Dyirbal Song Poetry: Traditional songs of an Australian rainforest people
Larrikin through Festival
American Indian Dances
Reviewed by Norm Dixon
The songs, music and dances of the world's indigenous peoples have become somewhat trendy in clubland in recent years — as long as the rhythms and songs can be married to a techno beat and other trance-inducing electronic wizardry à la Deep Forest.
And it helps if the makers of the sampled tribal music cannot be located, so that bothersome incidentals like royalty payments and song credits can be dispensed with. Package it nicely with lots of new-age references to indigenous peoples' respect for the Earth and the environment, and expound ad nauseam about their "holistic spirituality" or some such twaddle, and the record company and producers may have a winner.

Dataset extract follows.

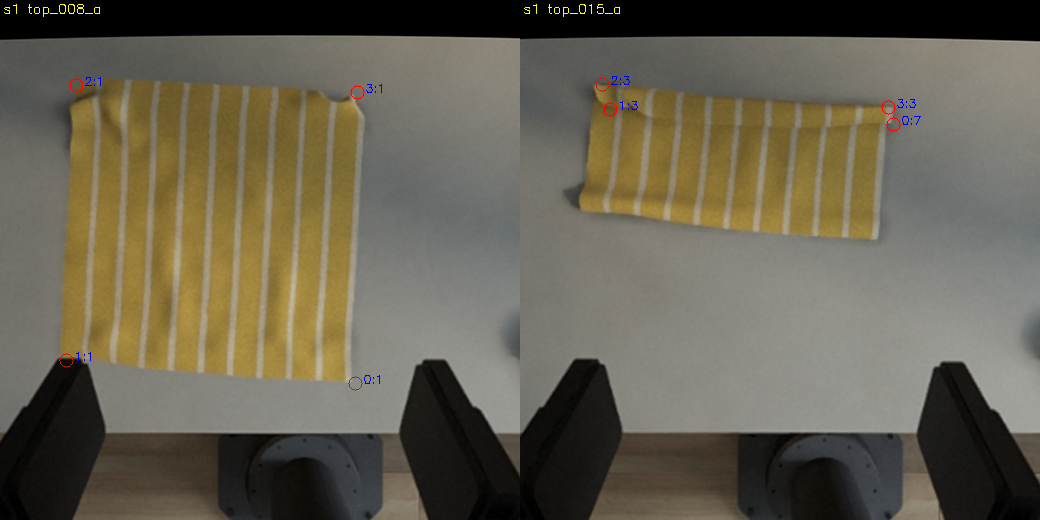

Fortunately, these CDs do not fall into this category of music industry cynicism. They are less about entertainment (which is not to say they are not entertaining) than they are about enlightenment and respect.
They are reference works that allow the listener to listen to, study and understand the music of indigenous peoples and through it to get a glimpse their societies and values. Each album comes with incredibly detailed liner notes that explain each song, its origins and technical aspects, describe its social and historical setting, and introduce you to the people who made the music.
Recorded between 1963 and 1993, the Dyirbal people of North Queensland sing songs that are part of the oldest literary tradition in the world, having been built up over thousands of years. They describe both emotional and practical aspects of everyday life as well as passing on history and legends. Some may say that songs about fishing or hunting, or about why the dragonfly moves as it does, are mundane, but just compare them to the content of most pop songs and figure out which is the most complex and interesting.
American Indian Dances provides a similar presentation of the dances and music of the tribal peoples of Great Lakes region of North America. The extensive liner notes explain what the dances mean and provide an insight into the social organisation of various tribes.
Compared to the songs of the north Queensland people, the North Americans' dances deal with a much greater range of topics — from hunting and fishing, through war songs and drinking songs, to dances that spell out the roles and obligations of women and men.